ESSAY- '130 valuable Negroes': Learning from a Monticello auction


Like Jefferson himself, his relatives didn't always keep families intact.
COURTESY MONTICELLO

This Fourth of July will find me at my job, guiding visitors through Monticello, Thomas Jefferson's mountaintop home in Charlottesville. As always, Monticello will put on a splendid show for America's birthday party, with patriotic bunting adorning its columned porticos, souvenir American flags fluttering in the summer breeze, and lively band music rousing the spirit.

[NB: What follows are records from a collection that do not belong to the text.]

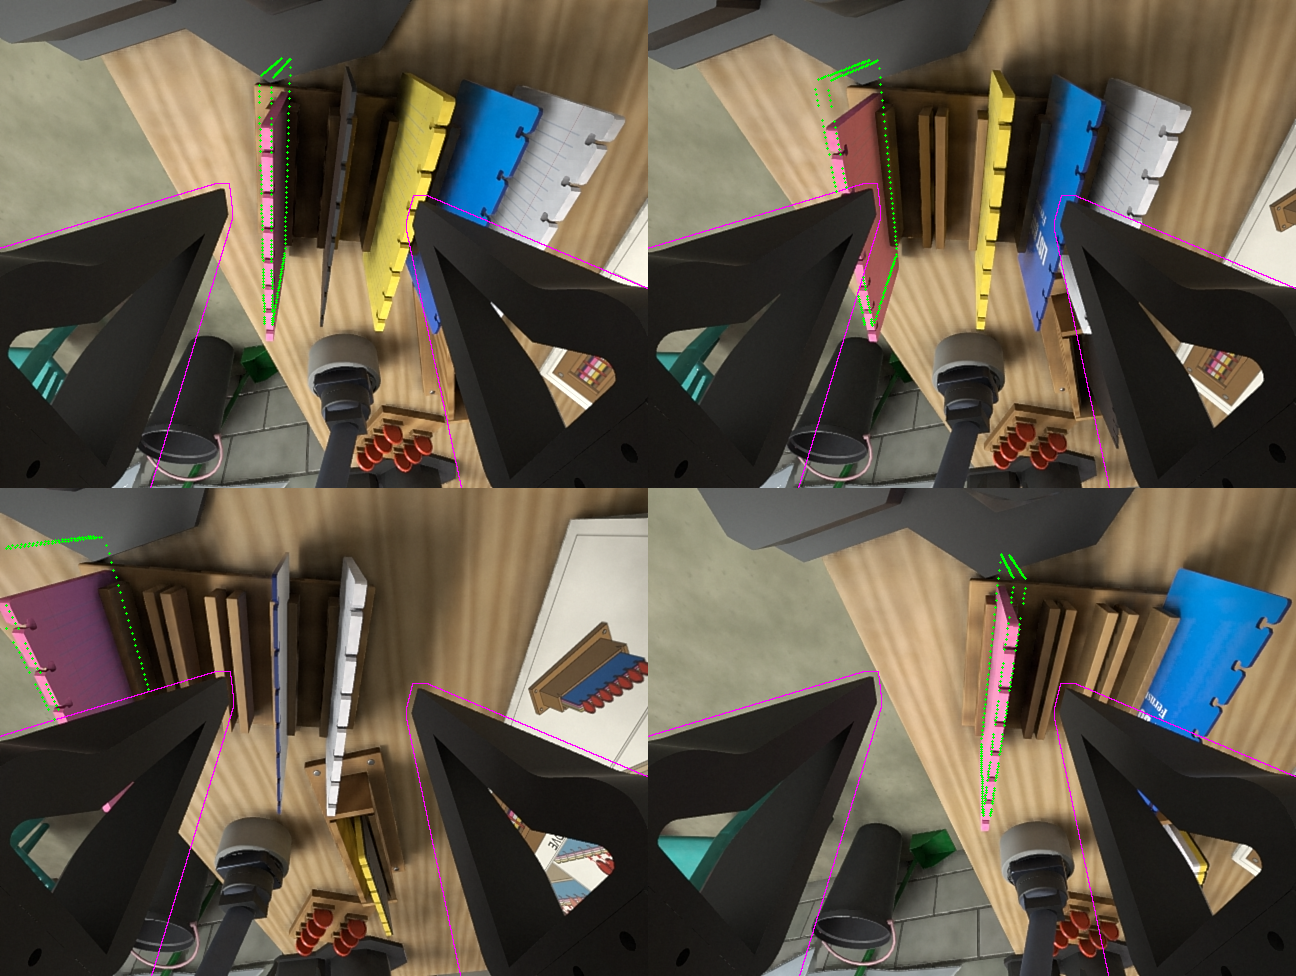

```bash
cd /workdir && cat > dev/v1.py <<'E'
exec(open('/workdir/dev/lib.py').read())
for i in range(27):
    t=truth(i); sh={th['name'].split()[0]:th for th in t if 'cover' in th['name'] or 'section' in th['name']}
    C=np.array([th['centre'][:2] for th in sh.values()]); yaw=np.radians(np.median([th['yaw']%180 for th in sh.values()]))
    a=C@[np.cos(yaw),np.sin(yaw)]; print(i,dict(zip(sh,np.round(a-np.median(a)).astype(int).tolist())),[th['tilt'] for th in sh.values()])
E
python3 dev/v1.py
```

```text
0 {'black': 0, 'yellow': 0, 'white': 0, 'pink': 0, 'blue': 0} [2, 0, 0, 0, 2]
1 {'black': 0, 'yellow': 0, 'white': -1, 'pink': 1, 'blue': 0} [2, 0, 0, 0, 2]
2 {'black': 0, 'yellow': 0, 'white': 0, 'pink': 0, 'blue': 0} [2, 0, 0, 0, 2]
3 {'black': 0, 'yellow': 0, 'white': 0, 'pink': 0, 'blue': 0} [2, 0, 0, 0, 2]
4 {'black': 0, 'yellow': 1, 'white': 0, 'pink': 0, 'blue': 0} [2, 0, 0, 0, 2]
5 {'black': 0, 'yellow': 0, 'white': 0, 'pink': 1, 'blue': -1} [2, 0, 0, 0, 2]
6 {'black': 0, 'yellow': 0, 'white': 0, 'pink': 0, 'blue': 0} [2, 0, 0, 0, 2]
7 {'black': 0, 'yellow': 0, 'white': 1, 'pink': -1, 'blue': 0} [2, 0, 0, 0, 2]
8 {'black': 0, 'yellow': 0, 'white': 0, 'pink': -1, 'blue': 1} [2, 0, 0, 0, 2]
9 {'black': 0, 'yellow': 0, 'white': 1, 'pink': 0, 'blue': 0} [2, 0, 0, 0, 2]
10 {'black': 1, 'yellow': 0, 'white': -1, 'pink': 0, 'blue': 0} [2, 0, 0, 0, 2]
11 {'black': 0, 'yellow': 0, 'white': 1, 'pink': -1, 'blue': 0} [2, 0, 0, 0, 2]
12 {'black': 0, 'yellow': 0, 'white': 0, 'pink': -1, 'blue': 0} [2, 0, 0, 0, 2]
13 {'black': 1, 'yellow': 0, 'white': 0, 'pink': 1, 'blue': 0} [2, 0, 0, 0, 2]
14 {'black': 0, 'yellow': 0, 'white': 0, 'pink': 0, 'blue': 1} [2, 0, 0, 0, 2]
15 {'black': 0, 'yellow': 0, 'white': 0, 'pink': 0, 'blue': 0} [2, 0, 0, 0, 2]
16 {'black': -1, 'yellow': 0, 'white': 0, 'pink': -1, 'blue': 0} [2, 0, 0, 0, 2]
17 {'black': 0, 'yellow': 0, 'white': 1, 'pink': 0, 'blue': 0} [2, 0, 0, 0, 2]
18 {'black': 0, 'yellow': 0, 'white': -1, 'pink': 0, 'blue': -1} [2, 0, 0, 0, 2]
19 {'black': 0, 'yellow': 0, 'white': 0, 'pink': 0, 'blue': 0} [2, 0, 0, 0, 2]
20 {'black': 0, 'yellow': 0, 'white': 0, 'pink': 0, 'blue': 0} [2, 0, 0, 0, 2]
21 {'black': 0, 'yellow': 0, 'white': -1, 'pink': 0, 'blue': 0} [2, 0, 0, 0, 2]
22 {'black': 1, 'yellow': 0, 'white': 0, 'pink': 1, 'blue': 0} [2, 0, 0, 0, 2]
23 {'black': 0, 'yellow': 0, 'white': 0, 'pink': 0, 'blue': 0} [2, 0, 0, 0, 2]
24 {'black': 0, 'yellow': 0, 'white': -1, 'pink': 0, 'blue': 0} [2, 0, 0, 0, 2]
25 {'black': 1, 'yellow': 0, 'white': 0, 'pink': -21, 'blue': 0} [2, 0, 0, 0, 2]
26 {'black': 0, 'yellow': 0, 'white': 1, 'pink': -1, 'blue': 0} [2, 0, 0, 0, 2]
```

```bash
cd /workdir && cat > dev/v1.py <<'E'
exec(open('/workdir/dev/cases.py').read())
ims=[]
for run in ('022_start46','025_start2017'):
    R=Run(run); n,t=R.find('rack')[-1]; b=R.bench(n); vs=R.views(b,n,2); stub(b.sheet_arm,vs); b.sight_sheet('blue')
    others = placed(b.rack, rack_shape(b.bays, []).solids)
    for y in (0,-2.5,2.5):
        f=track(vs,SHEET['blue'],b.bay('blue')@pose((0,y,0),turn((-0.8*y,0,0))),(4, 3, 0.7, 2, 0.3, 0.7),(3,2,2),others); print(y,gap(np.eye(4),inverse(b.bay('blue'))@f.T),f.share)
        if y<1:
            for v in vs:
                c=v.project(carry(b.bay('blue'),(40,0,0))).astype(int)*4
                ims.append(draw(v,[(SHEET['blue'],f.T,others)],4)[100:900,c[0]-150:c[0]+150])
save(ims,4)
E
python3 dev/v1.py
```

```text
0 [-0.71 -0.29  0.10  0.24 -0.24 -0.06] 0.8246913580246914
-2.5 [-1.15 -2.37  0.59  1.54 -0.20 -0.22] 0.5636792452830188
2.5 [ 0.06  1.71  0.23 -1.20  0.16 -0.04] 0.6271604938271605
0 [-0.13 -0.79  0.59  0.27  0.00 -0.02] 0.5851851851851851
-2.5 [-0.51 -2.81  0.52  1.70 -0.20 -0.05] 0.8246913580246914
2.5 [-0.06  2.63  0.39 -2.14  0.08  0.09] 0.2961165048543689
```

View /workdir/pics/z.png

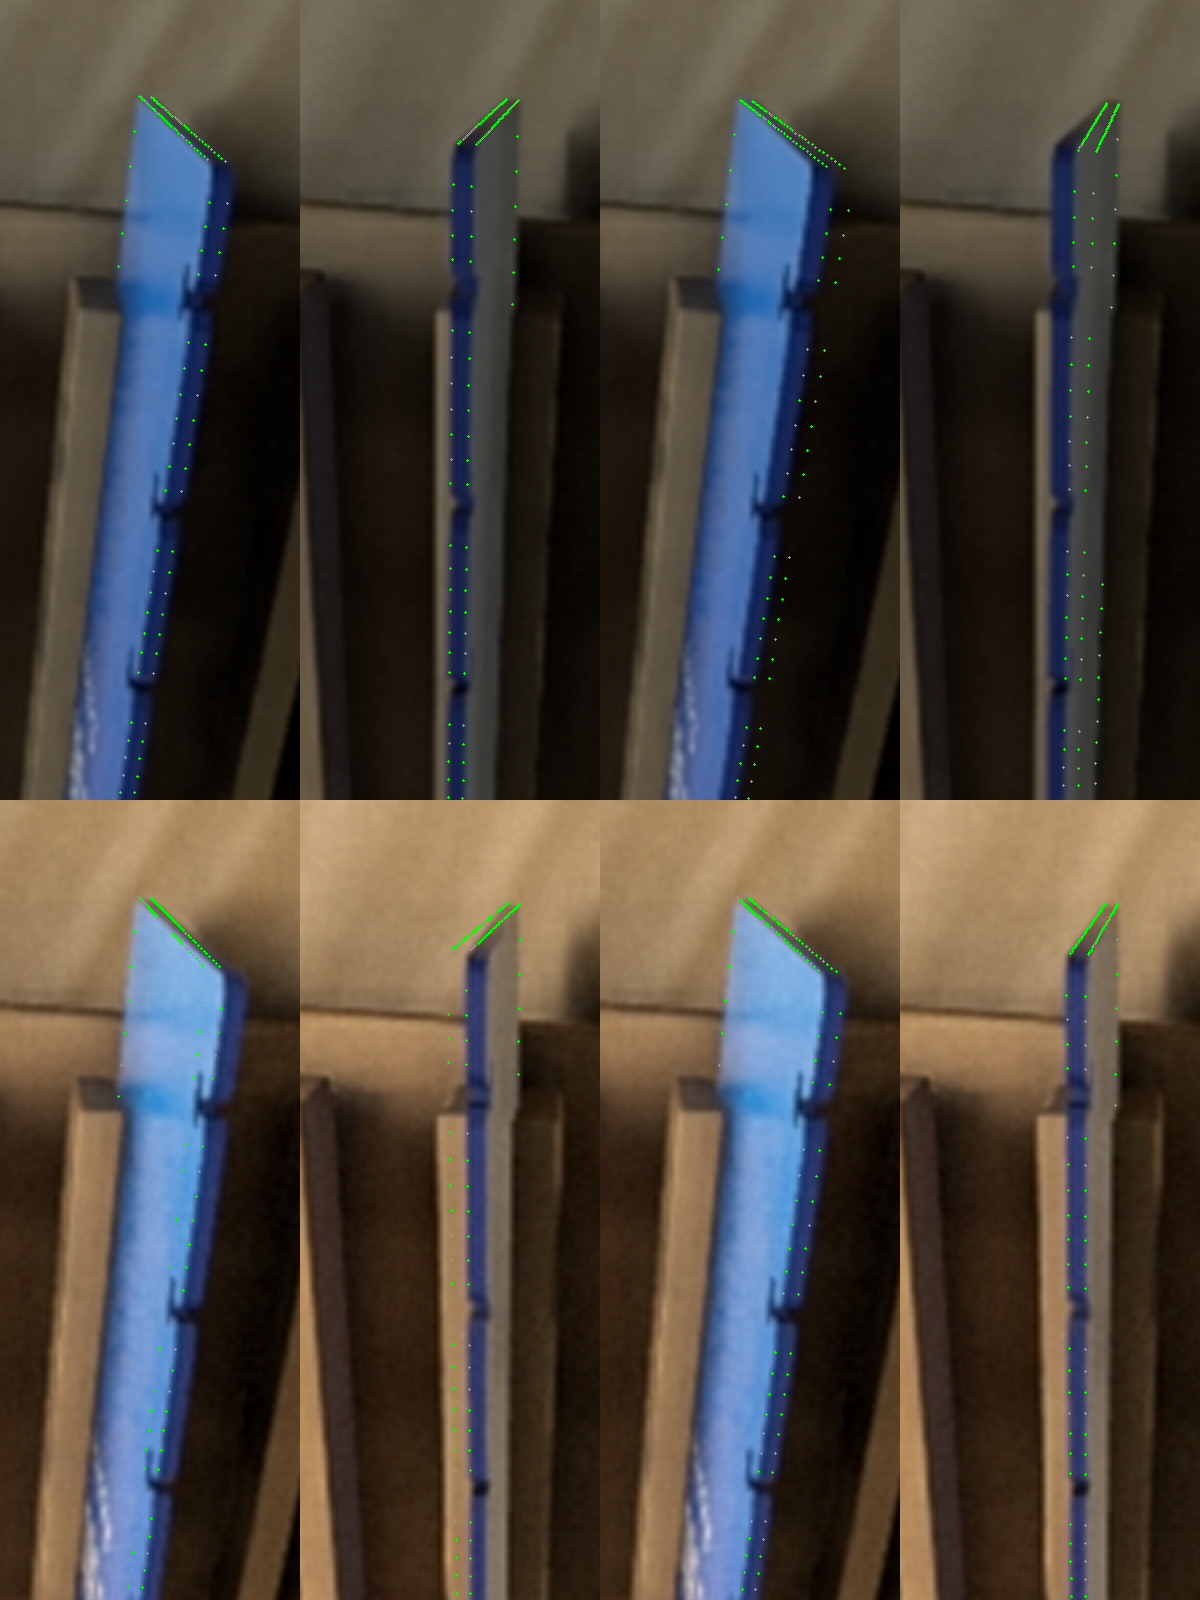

And this year, as on every Fourth of July since 1963, a thousand or more visitors will gather on Monticello's manicured West Lawn, amid glorious summer blossoms– purple snapdragon and Canterbury bells, bright yellow larkspur, and scores more that Jefferson himself would have grown– to witness dozens of immigrants sworn in as naturalized American citizens.

July Fourth at Monticello is indeed a day for pomp and celebration. But for me, it's also a day for sober reflection. For as this year's honored guests are called one by one to the mansion's West Portico to be welcomed into a future bright with America's promise, I'll be reminded of a starkly different event 181 years ago at that same portico.

Thomas Jefferson died deeply in debt, forcing his family to sell his personal property. Thus on a frigid January day in 1827, six months after his death, crowds of people flocked to the mountaintop from near and far, drawn by the prospect of purchasing something that had belonged to America's third president and author of the Declaration of Independence.

On the auction block that day, and highlighted in large boldface on the bill of sale published in the local newspaper: 130 VALUABLE NEGROES, Thomas Jefferson's slaves.

This Fourth of July, I'll talk to my visitors about the Declaration of Independence: how Jefferson wrote it in just 17 days, for example, and feared that all 56 signers would be hanged by the British if their audacious revolution failed.

In Jefferson's bedroom, I'll recount the story of his death on the Fourth of July, 1826, and the death of America's second president, John Adams, just four hours later in Quincy, Massachusetts. People find the coincidence astonishing. Two dear friends– both Founding Fathers, both signers of the Declaration of Independence, both former presidents– dying hours apart on America's 50th birthday.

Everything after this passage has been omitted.